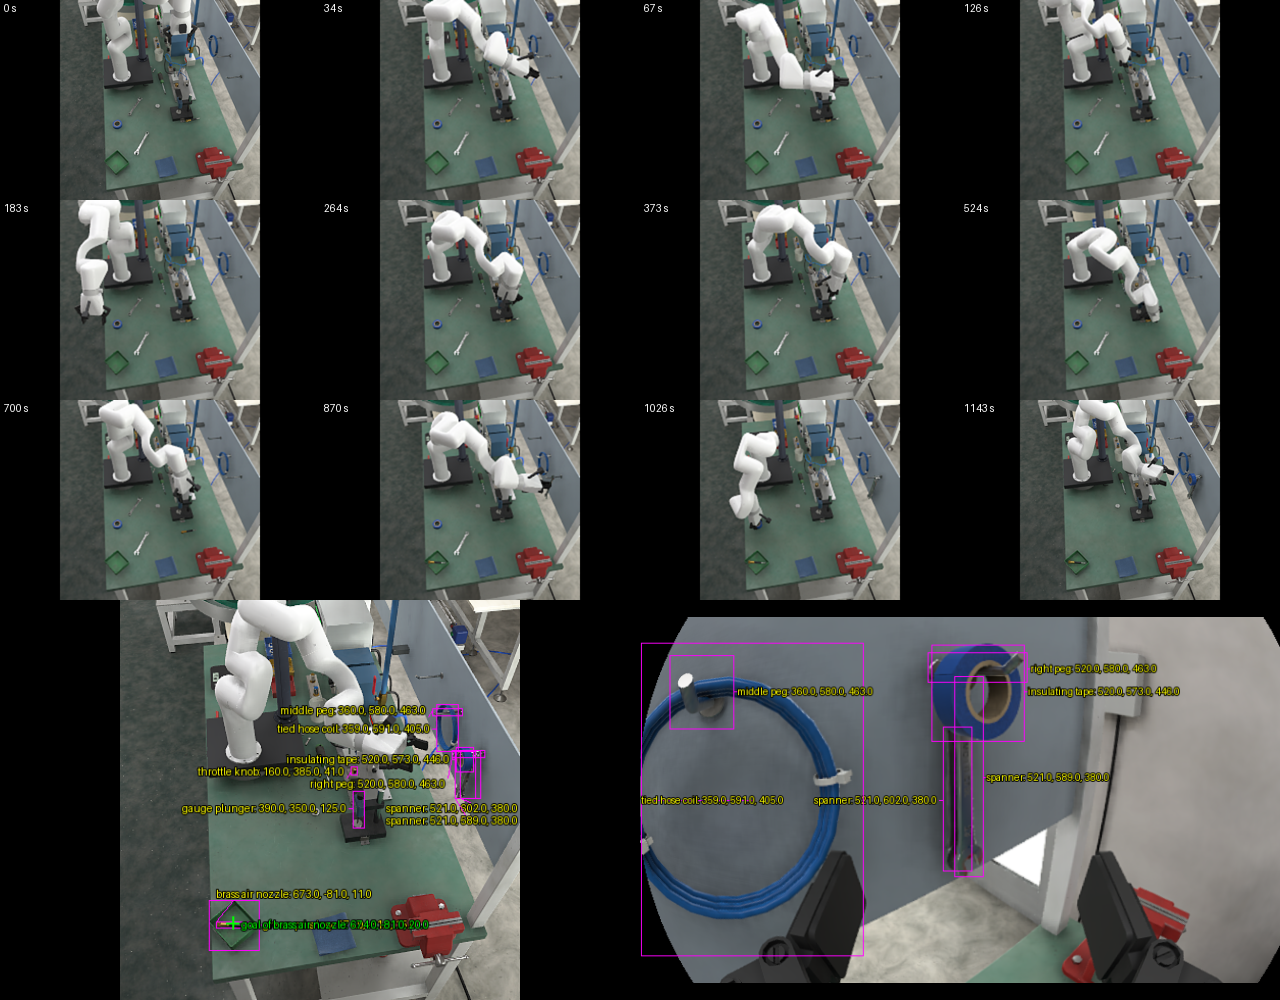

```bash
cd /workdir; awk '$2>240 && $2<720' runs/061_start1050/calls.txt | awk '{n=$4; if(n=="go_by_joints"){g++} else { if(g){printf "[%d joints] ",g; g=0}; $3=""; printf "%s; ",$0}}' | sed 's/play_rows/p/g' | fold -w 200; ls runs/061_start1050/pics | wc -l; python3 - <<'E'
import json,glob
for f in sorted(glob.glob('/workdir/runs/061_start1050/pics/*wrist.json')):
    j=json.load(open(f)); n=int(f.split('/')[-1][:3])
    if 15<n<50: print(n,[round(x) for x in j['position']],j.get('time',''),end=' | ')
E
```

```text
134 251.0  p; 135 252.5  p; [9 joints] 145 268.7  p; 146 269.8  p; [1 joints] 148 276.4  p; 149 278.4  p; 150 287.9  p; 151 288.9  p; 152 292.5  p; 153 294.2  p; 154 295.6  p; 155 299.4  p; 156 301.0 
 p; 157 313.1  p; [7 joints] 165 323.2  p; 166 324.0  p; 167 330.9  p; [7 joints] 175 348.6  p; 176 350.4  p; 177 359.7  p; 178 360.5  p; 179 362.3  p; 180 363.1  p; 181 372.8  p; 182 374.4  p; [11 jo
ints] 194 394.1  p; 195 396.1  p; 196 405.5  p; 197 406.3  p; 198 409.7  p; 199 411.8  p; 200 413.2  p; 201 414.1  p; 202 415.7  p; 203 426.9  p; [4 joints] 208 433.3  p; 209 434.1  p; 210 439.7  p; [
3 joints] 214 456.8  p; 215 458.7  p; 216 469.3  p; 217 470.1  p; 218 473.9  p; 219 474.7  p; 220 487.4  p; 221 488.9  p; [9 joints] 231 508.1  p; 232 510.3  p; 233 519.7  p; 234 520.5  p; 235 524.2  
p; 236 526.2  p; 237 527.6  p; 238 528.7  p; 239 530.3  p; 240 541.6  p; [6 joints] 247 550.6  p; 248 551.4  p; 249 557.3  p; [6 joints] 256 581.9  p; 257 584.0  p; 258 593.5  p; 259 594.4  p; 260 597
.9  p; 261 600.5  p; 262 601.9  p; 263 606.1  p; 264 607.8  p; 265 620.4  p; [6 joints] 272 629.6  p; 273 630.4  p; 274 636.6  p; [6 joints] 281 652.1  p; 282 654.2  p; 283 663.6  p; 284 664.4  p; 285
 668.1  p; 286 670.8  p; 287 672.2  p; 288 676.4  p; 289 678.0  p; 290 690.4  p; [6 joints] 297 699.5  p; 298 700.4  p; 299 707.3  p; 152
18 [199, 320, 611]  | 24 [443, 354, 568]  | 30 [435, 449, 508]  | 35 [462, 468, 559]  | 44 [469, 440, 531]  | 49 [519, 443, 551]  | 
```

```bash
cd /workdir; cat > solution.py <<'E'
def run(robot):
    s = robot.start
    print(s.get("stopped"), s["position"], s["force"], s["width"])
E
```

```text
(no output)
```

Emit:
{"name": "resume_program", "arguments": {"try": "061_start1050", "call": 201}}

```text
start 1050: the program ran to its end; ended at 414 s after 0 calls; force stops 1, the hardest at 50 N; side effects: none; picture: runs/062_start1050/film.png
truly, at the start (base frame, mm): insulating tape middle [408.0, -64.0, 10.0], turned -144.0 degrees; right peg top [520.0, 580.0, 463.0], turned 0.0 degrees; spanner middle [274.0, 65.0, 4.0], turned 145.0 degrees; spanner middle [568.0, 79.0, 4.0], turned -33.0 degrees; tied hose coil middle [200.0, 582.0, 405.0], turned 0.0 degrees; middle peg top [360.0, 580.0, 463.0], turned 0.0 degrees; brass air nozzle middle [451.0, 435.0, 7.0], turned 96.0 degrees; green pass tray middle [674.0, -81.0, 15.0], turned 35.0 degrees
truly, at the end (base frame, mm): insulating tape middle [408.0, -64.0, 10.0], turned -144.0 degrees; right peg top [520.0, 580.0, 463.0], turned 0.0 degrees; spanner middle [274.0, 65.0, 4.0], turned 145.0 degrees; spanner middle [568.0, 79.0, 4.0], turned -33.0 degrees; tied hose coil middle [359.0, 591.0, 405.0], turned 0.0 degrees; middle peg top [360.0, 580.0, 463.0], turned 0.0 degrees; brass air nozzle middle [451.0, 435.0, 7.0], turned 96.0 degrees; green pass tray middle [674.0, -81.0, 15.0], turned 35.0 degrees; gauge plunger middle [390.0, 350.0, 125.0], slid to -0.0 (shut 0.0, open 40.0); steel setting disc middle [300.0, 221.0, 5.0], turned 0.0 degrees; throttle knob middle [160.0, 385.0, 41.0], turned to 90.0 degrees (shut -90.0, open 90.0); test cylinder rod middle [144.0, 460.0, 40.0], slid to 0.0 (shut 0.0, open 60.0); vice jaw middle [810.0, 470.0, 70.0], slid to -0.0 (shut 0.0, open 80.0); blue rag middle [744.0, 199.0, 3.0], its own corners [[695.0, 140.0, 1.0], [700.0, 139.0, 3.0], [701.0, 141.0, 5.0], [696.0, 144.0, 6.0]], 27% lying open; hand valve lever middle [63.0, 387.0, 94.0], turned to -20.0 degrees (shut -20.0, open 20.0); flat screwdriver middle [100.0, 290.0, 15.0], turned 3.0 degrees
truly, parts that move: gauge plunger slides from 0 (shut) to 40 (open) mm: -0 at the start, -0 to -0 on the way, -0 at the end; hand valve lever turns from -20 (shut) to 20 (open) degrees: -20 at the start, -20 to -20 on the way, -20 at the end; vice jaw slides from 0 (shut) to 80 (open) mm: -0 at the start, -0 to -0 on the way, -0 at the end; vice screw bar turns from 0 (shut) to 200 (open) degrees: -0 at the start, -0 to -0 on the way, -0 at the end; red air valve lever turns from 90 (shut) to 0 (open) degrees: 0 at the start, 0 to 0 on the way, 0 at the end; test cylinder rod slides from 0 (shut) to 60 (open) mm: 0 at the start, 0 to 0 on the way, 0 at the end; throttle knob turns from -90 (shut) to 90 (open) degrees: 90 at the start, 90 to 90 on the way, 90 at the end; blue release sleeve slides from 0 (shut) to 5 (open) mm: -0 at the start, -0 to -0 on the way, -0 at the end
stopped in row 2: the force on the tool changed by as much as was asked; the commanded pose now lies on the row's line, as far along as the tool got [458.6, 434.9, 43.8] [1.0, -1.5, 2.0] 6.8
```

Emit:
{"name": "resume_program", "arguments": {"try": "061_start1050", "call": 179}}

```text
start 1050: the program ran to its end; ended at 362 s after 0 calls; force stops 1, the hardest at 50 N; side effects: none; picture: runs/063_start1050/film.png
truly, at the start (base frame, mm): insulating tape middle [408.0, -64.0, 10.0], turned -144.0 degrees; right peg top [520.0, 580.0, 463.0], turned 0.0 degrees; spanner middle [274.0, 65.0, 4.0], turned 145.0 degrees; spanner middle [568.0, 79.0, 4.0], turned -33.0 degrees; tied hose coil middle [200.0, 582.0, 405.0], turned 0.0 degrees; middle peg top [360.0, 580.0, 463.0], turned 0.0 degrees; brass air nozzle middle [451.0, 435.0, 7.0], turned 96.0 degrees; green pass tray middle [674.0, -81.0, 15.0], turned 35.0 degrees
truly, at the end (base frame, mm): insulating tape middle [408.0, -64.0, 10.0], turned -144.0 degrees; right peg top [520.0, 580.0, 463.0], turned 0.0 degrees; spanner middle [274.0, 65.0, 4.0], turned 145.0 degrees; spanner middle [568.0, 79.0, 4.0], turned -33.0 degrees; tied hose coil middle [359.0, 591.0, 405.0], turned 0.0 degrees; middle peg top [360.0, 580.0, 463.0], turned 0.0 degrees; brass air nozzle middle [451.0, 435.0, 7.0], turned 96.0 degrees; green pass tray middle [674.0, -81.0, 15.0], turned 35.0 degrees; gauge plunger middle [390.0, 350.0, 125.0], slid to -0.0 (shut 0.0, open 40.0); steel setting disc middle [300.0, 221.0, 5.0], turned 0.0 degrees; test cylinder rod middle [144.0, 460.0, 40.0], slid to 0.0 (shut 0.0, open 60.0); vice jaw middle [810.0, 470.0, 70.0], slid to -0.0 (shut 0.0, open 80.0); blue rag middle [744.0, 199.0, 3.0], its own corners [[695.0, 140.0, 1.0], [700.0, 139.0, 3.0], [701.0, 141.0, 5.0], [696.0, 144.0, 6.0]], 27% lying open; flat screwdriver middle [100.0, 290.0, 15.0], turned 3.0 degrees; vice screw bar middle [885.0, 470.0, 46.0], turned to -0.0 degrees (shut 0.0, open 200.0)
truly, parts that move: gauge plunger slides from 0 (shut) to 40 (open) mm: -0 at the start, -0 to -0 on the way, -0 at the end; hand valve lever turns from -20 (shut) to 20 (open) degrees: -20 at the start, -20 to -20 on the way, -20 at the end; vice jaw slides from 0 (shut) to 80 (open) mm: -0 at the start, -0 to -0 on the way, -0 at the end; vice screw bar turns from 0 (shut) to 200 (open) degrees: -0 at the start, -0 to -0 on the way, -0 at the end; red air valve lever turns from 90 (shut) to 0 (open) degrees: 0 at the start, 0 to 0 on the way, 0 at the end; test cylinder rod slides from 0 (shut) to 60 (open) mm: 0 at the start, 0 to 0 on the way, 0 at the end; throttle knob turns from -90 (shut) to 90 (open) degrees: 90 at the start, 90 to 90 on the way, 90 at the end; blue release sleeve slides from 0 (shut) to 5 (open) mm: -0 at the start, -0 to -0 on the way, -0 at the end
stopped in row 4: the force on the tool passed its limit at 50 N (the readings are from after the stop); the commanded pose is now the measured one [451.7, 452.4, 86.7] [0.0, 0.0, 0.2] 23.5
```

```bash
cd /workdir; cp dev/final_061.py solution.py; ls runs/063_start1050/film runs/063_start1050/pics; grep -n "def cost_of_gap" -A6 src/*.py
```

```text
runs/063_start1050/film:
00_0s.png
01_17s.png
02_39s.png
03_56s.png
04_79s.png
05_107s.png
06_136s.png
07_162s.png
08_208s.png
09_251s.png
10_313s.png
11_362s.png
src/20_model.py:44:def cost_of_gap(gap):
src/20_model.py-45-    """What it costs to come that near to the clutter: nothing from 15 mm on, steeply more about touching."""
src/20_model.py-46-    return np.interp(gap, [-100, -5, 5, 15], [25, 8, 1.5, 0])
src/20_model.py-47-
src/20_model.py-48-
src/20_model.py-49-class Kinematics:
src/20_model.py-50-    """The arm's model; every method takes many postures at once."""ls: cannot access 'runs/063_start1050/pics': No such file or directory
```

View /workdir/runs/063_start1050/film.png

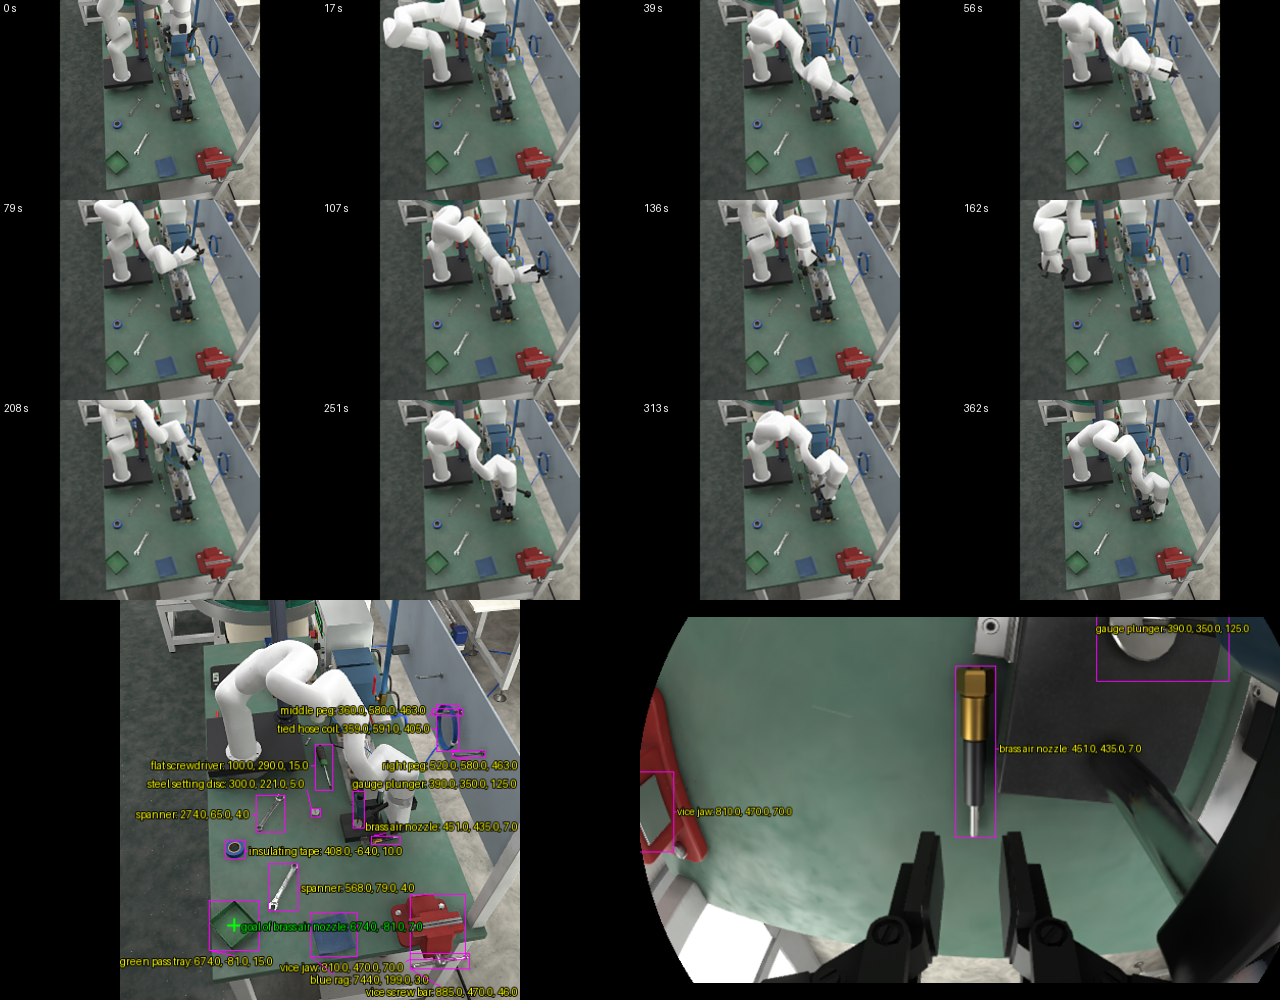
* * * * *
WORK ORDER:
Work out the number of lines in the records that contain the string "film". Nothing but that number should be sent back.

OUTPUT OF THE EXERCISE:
5